Wall Street bonuses have surged over 1,700 percent of what they were in 1985.

A man works on Wall Street near the New York Stock Exchange on March 11, 2022, in New York City.

A new report finds that bonuses for Wall Street employees skyrocketed in 2021 to the highest levels since the Great Recession, while worker pay has remained stagnant.

In an analysis of New York State Comptroller data, the Institute for Policy Studies found that the average bonus for Wall Street employees rose to $257,500 in 2021 – or roughly five times the average salary for U.S. workers. This is an increase of 20 percent from 2020; meanwhile, the average American only saw wage raises of 2 percent in 2021, which is far less than the inflation rate of 7 percent.

These bonuses represent a huge increase over previous decades; the average bonus for Wall Street employees has increased by a whopping 1,743 percent since 1985, when the average bonus was $13,970. If minimum wage had kept up with Wall Street bonuses, it would be $61.75 an hour, or 8.5 times higher than the current minimum wage of $7.25.

“Millions of low-wage essential workers are struggling to make ends meet while taking care of our country’s basic human needs. Meanwhile, Wall Streeters are getting massively rewarded for high-risk behaviors that endanger the entire economy,” report author Sarah Anderson told Truthout. “Fourteen years after the financial crash, we still have no meaningful controls on the reckless Wall Street bonus culture.”

Anderson also noted that although the Dodd-Frank Act called for measures to reform Wall Street, like restrictions on Wall Street bonuses, regulators have failed to enact such guidelines — even though they were supposed to be put in place by 2011.

“Regulators were supposed to implement this new rule within nine months of the law’s passage but have dragged their feet — despite widespread recognition that these bonuses encouraged the high-risk behaviors that led to the 2008 financial crisis, costing millions of Americans their homes and livelihoods,” Anderson wrote.

Wall Street lobbyists have been fighting against the enactment of Dodd-Frank reforms for years after the law was passed, effectively defanging the legislation. By the time Trump took office, any attempts to implement the ruling to limit Wall Street bonuses were dead.

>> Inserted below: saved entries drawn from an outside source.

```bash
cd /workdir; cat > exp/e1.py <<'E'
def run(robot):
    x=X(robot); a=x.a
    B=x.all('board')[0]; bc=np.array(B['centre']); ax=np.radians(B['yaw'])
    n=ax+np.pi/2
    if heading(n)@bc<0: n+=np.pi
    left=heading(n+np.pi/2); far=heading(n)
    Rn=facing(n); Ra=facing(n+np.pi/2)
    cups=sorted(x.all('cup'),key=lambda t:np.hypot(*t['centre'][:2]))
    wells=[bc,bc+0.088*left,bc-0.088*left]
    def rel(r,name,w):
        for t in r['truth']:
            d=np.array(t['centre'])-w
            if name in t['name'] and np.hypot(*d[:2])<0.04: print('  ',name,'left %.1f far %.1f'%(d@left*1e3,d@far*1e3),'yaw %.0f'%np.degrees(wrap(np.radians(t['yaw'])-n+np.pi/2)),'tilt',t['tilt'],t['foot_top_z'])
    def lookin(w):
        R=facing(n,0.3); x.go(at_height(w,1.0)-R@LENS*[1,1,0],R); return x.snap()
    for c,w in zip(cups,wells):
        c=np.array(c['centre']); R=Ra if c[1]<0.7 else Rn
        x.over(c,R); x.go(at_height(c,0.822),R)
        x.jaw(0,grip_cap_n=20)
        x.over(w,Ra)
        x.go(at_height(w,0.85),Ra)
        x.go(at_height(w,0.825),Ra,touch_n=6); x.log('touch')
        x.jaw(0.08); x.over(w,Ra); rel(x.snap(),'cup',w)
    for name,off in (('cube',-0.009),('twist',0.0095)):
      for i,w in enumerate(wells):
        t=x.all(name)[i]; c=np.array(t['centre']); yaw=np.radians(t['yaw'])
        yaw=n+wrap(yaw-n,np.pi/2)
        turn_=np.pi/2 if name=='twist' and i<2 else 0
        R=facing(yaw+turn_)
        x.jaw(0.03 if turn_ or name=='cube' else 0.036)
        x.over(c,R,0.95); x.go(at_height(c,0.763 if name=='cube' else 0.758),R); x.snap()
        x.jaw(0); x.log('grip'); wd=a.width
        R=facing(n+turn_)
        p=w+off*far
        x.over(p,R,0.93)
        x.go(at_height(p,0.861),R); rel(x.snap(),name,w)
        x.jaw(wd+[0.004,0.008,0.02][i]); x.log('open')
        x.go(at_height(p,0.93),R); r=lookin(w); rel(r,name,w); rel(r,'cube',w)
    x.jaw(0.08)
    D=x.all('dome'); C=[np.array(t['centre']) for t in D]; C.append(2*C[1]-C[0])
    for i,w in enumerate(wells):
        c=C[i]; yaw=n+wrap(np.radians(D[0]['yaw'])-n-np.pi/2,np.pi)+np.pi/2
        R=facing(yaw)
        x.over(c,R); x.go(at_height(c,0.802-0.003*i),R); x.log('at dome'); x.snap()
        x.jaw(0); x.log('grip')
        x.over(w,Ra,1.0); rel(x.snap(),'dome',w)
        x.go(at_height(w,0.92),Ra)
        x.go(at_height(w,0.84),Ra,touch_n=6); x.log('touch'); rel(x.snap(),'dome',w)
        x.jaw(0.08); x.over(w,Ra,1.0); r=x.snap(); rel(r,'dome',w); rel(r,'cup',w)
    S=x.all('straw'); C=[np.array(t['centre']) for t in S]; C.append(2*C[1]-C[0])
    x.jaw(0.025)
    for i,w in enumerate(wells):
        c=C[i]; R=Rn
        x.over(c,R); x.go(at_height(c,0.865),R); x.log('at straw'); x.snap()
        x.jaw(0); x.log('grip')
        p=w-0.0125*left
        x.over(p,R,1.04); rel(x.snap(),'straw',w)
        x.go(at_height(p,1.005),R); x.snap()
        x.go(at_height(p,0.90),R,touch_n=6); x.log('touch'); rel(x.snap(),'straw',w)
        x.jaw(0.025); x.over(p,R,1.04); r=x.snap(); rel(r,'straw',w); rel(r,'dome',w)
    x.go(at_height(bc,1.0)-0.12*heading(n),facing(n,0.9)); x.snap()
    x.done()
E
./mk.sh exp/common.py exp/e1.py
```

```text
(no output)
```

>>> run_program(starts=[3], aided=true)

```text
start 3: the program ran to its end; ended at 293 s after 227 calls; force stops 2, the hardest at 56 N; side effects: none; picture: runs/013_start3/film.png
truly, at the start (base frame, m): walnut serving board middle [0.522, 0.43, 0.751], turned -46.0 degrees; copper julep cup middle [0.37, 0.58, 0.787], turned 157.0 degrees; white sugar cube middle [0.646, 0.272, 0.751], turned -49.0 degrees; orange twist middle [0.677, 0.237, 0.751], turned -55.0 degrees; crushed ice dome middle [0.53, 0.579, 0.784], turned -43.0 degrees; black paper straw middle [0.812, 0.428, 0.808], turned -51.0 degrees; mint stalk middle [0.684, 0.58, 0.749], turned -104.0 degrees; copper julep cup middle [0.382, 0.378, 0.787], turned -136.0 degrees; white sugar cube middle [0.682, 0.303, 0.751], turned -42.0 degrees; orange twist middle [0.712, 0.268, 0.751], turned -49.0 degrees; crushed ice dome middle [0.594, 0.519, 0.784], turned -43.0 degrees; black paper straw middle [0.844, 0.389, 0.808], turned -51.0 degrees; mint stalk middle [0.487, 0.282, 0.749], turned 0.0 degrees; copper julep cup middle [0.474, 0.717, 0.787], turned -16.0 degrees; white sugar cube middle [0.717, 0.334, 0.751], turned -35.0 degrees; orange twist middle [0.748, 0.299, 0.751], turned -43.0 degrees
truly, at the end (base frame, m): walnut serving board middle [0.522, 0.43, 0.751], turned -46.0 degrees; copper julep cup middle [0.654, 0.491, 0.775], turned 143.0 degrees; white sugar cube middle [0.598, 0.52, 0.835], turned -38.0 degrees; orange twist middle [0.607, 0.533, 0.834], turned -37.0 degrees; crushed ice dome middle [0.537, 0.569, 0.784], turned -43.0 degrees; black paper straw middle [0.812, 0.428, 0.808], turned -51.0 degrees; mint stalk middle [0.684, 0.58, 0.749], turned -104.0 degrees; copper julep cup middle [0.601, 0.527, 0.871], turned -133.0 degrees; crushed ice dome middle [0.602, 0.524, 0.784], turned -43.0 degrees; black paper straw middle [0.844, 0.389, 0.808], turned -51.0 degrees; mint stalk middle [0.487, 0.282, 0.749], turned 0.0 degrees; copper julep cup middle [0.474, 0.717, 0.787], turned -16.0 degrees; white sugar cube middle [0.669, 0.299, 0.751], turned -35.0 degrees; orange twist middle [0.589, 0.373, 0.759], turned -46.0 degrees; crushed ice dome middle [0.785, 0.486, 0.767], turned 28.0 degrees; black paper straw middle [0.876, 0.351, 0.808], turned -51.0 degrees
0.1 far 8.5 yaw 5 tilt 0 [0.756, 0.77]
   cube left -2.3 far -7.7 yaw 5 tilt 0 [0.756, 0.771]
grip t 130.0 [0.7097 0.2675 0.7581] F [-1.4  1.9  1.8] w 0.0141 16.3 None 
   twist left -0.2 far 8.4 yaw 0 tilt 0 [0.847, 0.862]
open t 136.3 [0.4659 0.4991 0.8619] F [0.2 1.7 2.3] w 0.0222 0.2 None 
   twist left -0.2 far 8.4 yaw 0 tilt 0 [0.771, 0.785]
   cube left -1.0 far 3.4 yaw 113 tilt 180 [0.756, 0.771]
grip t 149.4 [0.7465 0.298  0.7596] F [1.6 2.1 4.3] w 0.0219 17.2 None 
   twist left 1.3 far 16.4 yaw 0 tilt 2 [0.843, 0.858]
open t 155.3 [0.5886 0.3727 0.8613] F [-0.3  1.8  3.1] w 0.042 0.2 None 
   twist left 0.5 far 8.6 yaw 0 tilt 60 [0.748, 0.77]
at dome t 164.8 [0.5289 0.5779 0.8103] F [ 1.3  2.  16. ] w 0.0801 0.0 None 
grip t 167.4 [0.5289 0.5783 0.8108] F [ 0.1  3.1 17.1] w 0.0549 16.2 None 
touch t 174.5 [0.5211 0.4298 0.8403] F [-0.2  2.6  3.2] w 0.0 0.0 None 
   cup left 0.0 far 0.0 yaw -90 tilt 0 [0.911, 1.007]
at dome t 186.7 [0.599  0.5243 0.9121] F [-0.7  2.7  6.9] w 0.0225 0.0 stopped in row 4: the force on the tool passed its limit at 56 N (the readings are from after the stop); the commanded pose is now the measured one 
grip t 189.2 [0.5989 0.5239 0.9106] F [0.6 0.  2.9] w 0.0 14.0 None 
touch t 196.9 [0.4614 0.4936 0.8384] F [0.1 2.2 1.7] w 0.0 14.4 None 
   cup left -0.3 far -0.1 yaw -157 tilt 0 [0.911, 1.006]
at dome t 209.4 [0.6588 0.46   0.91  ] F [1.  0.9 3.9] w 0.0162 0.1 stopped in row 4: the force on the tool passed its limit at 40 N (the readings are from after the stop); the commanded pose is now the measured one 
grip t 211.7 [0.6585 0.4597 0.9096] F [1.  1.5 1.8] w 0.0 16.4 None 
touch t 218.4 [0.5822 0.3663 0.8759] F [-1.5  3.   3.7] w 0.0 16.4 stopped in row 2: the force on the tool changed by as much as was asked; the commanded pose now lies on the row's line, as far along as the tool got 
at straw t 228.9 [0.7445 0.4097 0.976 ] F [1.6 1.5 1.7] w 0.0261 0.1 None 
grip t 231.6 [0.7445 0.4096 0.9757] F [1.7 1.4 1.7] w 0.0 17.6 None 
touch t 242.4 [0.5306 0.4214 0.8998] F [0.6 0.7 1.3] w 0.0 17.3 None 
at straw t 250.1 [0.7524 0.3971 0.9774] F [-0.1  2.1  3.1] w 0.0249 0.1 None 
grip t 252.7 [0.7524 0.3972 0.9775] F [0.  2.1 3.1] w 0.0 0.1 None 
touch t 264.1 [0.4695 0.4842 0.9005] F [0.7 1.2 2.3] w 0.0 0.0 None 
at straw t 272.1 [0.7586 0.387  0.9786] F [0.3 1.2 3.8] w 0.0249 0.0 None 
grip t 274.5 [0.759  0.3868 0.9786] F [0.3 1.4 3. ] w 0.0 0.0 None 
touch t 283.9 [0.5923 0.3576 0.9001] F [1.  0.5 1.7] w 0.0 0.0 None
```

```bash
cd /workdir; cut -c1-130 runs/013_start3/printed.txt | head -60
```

While the recession-inspired guidelines have fallen flat, the minimum wage has remained stagnant since 2009. Not only is $7.25 an hour insufficient to survive nearly anywhere in the U.S., it’s also considered poverty wages in many places. With each year that goes by, that wage is worth less; with inflation, $7.25 in today’s dollars is equivalent to only $5.50 in 2009 dollars.

“These two failures speak volumes about who has influence in Washington – and who does not,” Anderson said in the report.

In total, 180,000 New York-based Wall Street employees made $45 billion just in bonuses last year. This is enough to fund over 1 million jobs with a $15 wage, the report finds.

In response to the report, progressives have condemned Wall Street figures for their greed. “The average Wall Street bonus in 2021 increased by 20 percent – up to a staggering $257,000. Meanwhile real weekly earnings for workers declined,” wrote Rep. Ilhan Omar (D-Minnesota) on Twitter. “The problem isn’t scarcity; it’s corporate greed.”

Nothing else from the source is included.